Desmoteplase Extends Stroke Treatment Window


BALTIMORE — The investigational drug desmoteplase combined with imaging to identify appropriate patients could push the treatment opening beyond 3 hours for some patients with acute ischemic stroke, according to Dr. Anthony Furlan, section head of stroke and neurologic intensive care at Cleveland Clinic.

“Even though intravenous tissue plasminogen activator has been an enormous breakthrough in stroke therapy, 95% of patients don't get treated with it,” Dr. Furlan said at the annual neurocritical care and stroke conference sponsored by Cleveland Clinic. “[W]e're not going to be treating lots of patients if we're confined to a 3-hour drug. An estimated 80% of stroke patients don't get to the hospital within the first 3 hours after onset.”

Animal trials have shown that desmoteplase—a plasminogen activator derived from vampire bat saliva—may be a better treatment option for acute stroke than is tissue plasminogen activator (TPA) for several reasons. Desmoteplase is not neurotoxic, and it does not activate β-amyloid, unlike TPA. In addition, desmoteplase has a long half-life, which allows for bolus injection. “That's useful for dosing control,” said Dr. Furlan. In animal models, desmoteplase also has been associated with fewer hemorrhages than has TPA.

The Desmoteplase in Acute Ischemic Stroke (DIAS) and the Dose Escalation Study of Desmoteplase in Acute Ischemic Stroke (DEDAS) trials were the first acute stroke thrombolytic trials to select patients for treatment after 3 hours based on perfusion imaging. Dr. Furlan was the principal investigator for the DEDAS trial. Desmoteplase is being jointly developed by Forest Laboratories Inc. and Paion AG.

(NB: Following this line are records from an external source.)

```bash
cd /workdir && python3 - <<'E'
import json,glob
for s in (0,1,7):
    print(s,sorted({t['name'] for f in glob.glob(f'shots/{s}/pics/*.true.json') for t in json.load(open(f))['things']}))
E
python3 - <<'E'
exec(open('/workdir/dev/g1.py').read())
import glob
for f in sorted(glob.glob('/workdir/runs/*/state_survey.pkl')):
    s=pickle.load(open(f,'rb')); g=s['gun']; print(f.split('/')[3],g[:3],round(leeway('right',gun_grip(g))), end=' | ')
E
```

Enrollment in the DIAS and DEDAS trials was limited to patients who had stroke onset within 3–8 hours and had a 20% perfusion-diffusion mismatch on baseline MRI. Reperfusion was defined as a 30% or better improvement in mean transit time on perfusion MRI or an improvement of two thrombolysis in myocardial infarction (TIMI) flow grades.

In an unpublished pooled analysis of both trials, none of the 35 patients who received placebo or the 30 patients who received 125 mcg/kg desmoteplase (as bolus) had symptomatic intracranial hemorrhage. Only 1 of the 29 patients (3.4%) who received 90 mcg/kg desmoteplase (as bolus) had symptomatic intracranial hemorrhage.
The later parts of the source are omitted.